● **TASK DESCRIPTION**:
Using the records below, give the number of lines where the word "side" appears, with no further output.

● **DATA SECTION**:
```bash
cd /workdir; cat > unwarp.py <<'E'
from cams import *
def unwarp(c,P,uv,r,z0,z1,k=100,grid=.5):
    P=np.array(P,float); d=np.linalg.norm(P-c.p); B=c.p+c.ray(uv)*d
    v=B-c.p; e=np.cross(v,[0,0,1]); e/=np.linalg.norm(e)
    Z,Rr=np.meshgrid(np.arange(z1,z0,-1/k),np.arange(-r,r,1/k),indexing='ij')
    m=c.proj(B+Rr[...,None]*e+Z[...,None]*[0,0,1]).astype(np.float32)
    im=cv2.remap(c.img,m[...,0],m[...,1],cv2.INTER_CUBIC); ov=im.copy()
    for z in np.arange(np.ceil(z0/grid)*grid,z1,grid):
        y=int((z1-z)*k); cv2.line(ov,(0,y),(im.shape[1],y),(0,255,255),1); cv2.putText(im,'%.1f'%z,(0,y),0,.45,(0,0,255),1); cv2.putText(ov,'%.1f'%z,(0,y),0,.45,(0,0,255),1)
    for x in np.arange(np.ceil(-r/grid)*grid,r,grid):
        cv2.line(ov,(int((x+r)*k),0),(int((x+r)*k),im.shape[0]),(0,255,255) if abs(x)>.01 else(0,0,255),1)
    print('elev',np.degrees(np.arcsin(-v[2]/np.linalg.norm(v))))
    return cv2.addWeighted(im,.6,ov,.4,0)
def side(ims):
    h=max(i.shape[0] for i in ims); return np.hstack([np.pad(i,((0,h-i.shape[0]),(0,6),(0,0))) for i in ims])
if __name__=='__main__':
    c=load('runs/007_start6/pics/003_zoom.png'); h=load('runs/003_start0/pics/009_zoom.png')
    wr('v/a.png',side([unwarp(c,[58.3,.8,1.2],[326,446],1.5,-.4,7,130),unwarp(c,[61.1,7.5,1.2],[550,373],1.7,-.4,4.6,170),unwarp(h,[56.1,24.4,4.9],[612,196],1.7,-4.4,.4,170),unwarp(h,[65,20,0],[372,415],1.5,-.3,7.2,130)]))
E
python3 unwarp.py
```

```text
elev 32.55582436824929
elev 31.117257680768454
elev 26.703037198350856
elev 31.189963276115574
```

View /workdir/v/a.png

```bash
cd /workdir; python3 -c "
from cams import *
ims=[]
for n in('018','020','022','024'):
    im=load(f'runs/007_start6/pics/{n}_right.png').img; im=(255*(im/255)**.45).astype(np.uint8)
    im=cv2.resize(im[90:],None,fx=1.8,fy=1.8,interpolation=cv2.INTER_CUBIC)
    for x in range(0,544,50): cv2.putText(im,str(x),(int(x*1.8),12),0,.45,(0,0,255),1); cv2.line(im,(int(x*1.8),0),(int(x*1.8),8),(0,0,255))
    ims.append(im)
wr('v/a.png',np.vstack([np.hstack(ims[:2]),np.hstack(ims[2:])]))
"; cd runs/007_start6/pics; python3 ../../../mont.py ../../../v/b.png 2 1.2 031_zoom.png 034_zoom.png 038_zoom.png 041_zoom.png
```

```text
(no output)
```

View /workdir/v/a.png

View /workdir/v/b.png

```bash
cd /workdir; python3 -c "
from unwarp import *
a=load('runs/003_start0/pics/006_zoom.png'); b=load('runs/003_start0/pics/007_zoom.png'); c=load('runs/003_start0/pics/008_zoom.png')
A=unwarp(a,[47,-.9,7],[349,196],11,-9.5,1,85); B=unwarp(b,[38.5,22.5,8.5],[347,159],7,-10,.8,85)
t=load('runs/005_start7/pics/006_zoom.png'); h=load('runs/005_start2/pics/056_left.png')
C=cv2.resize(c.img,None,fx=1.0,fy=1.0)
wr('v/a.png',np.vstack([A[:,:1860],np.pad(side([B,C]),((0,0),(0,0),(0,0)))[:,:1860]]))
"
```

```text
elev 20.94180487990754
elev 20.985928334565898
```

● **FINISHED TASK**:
3